Акварельный портрет вел
Листья падают к корням — LiveJournal
У Льюиса в трактате «Страдание» есть слова о том, что Господь щедр на радость и отдых для нас, но не даёт постоянного сытого благополучия, чтобы наши сердца не прилеплялись к временному. Вот такой отдых Господь мне и подарил. Грустно, конечно, что отдых закончился, но благодарность от этого не меньше, а больше.Кипр, конец сезона, тепло без жары. Море уже начинает остывать, но на русский вкус — самое то. Любимые люди рядом. Полное отсутствие телевизора с его зашкаливающим последнее время беснованием, и интернета — с его соблазнительным и суетным всезнайством. Святитель Василий Великий — в собеседниках. Вернее — в наставниках, потому что какой же из меня собеседник Великому каппадокийцу.

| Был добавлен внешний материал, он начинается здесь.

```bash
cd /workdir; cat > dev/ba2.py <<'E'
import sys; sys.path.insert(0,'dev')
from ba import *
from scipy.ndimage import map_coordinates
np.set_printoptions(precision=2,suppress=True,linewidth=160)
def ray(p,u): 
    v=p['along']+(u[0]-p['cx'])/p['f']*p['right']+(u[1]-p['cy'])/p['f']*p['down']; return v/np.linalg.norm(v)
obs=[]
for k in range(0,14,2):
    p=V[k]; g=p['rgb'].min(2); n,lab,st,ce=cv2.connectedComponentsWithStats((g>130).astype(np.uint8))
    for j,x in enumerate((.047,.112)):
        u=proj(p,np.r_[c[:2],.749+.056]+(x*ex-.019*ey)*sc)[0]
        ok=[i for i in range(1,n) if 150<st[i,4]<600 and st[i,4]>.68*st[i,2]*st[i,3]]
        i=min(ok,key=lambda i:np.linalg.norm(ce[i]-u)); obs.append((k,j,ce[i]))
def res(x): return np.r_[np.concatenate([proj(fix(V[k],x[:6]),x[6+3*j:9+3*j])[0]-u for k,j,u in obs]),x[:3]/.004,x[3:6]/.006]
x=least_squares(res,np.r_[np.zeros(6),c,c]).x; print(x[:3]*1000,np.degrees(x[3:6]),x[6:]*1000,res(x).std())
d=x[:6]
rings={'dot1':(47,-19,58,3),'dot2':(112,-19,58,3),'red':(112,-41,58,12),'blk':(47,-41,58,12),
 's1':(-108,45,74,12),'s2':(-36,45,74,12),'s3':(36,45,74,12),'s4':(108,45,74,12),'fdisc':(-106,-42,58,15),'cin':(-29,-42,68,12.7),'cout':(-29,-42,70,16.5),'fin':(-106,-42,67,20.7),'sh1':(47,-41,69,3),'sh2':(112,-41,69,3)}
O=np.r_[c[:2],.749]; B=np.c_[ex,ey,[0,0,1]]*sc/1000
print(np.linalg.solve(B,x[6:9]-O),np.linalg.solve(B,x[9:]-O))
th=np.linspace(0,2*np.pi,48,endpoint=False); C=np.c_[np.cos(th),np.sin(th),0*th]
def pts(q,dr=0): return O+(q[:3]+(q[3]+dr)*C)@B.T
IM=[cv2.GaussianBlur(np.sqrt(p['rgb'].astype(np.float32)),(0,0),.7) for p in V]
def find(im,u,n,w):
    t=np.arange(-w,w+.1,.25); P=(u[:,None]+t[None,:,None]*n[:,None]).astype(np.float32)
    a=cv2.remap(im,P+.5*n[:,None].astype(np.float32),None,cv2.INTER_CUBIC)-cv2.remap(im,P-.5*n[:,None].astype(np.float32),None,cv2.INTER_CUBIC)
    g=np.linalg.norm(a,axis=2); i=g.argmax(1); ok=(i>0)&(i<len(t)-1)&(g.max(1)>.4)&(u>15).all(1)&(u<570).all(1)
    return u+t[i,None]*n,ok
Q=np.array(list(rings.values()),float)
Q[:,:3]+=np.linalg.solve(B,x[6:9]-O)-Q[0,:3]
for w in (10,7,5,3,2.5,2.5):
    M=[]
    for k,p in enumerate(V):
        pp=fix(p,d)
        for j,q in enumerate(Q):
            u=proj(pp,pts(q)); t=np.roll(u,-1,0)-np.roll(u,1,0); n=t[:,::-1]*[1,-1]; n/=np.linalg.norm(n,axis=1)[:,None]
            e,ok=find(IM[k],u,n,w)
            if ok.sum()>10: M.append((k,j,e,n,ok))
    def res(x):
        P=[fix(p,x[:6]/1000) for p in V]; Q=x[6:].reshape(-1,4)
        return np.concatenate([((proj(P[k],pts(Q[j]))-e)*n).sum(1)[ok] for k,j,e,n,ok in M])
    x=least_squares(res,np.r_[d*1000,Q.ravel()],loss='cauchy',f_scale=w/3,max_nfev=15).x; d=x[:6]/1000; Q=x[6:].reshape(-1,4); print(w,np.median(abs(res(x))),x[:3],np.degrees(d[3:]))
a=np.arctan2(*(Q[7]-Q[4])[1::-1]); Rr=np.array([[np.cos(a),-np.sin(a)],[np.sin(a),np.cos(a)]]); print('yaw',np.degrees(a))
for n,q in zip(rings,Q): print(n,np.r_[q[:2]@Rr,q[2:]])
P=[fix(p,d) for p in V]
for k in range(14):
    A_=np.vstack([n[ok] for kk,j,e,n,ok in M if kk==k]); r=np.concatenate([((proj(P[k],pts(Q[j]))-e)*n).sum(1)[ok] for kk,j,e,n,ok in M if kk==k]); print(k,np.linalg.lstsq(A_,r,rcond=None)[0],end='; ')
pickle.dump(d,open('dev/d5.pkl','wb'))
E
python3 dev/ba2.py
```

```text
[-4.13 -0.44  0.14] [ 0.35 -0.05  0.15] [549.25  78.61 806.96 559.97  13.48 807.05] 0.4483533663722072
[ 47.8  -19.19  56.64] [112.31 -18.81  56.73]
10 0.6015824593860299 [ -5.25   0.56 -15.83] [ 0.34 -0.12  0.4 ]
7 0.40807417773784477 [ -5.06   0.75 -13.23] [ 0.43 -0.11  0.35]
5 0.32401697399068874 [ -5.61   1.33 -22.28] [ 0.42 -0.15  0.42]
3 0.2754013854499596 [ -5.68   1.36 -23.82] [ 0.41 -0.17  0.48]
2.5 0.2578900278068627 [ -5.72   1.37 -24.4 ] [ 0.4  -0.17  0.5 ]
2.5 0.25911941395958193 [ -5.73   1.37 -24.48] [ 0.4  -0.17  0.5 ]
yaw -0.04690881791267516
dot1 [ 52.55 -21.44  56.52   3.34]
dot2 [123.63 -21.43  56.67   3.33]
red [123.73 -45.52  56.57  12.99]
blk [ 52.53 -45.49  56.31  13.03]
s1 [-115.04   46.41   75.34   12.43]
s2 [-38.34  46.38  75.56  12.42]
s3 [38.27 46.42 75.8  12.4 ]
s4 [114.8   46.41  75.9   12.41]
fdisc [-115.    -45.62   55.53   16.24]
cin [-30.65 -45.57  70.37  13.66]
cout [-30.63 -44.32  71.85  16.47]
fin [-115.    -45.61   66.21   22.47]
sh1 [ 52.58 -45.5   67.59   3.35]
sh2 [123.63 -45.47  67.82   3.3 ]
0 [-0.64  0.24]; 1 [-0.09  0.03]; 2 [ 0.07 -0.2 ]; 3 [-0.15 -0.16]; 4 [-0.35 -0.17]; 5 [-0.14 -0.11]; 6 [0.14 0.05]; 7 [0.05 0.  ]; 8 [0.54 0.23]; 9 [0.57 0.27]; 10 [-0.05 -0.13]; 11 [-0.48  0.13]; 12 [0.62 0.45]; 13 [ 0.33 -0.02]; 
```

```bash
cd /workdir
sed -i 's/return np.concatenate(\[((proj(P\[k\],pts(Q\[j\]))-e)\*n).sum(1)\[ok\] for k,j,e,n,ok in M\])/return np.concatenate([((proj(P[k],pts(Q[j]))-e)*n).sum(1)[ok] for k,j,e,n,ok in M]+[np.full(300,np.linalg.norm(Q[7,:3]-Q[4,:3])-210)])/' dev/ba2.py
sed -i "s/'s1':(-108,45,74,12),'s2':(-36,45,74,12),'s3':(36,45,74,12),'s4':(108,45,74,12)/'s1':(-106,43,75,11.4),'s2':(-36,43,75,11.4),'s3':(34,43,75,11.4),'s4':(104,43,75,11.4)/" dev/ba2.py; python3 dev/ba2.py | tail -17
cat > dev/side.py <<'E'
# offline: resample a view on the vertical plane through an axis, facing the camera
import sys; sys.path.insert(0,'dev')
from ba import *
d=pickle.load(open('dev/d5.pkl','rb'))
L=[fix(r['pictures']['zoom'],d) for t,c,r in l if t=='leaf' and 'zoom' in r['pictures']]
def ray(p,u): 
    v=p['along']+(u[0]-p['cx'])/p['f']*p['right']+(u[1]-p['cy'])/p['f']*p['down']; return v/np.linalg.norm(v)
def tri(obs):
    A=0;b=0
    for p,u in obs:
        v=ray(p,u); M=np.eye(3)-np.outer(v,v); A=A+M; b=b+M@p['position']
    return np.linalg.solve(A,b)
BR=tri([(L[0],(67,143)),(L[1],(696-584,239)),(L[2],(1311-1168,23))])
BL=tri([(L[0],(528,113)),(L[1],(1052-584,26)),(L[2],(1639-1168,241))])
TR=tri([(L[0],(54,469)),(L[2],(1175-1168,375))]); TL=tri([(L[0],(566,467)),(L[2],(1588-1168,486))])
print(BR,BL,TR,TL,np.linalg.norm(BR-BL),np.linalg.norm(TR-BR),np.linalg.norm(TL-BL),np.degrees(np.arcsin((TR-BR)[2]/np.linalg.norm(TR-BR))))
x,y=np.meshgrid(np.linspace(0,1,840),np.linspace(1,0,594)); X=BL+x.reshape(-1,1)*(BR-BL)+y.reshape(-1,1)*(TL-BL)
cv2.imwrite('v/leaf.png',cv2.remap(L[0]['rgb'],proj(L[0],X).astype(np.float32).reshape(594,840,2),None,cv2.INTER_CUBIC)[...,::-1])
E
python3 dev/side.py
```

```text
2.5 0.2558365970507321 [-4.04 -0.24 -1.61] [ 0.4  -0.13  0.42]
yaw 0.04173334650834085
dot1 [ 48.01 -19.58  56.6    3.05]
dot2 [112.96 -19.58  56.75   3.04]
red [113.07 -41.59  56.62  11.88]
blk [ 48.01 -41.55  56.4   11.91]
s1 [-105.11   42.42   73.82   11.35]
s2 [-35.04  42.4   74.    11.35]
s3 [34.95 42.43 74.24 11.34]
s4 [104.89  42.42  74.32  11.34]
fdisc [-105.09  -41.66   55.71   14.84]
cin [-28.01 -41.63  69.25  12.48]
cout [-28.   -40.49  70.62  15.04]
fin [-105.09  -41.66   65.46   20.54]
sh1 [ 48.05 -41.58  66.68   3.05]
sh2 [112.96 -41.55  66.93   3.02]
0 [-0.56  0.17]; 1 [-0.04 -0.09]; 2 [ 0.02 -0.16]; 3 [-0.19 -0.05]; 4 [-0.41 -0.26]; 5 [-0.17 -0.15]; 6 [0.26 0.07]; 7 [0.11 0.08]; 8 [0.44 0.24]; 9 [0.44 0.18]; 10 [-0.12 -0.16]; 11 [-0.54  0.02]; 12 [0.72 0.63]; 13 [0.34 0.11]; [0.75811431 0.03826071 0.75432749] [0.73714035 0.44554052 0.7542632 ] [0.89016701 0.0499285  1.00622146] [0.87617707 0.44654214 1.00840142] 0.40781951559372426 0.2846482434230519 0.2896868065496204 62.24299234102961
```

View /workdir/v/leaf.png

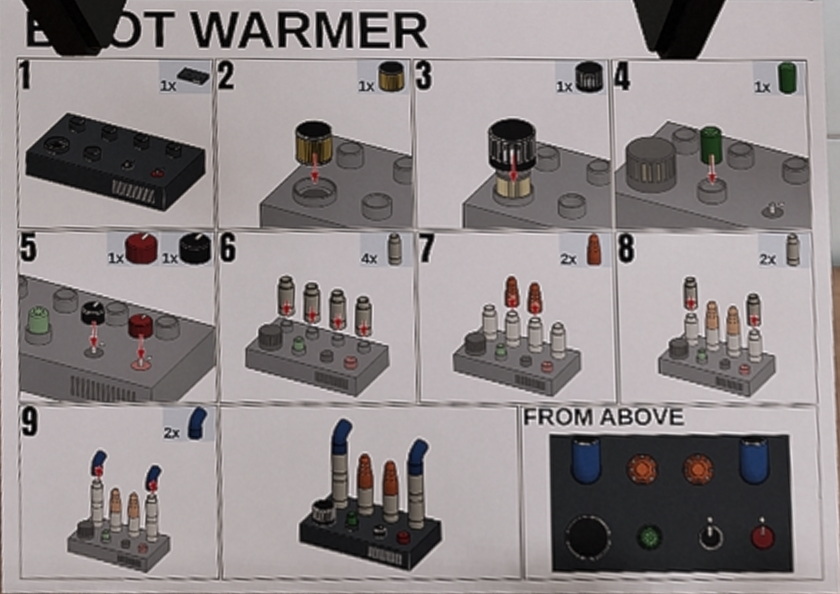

Вот эти слова святителя обожгли, и его страх — теперь и мой страх: «Когда все это привожу себе на мысль, тогда (откроюсь в своей немощи) прихожу в какой-то ужас и страшное исступление от боязни, чтобы, по невнимательности ума или по причине занятия суетным отпав от любви Божией, не сделаться мне никогда укоризною Христу. Ибо тот, кто ныне обольщает нас и мирскими приманками всемерно старается произвести в нас забвение о Благодетеле, к погибели душ наших ругается и посмеивается над нами, тогда пренебрежение наше обратит в укоризну Господу и будет хвалиться нашей непокорностью и нашим отступничеством, что он не сотворил нас и не умер за нас, однако же имел нас своими последователями в непокорности и нерадении о заповедях Божиих. Эта укоризна Господу и эта похвальба врага для меня кажутся тяжелее геенских мучений — врагу Христову послужить предметом похвальбы и поводом к превозношению пред Тем, Кто за нас умер и воскрес, Кому, по написанному, тем более за сие мы обязаны».
А ещё была поездка по святыням Кипра и посещение маленького монастыря святого Ираклидия. По-особенному он мне запомнился, в отличие от других греческих монастырей, в которых бывала раньше. Какая там тишина и покой! В них окунаешься сразу же за внешними воротами, на зелёной аллее. Старые оливы. Во дворике возле храма жасминовое дерево с осыпающимися нежными цветками и сладким ароматом. Низкая пещера над гробницей святого, куда можно зайти только внаклонку. Вкуснейший лимонад, приготовленный сёстрами для паломников. Чувство умиротворения и ещё что-то такое едва осязаемое, вряд ли выразимое в словах. Что-то, что знаешь, но не помнишь, как неуловимый отзвук потерянного рая. Вот и третья обитель добавилась в моё сердце, к Донскому и Валааму, хотя все они совсем разные.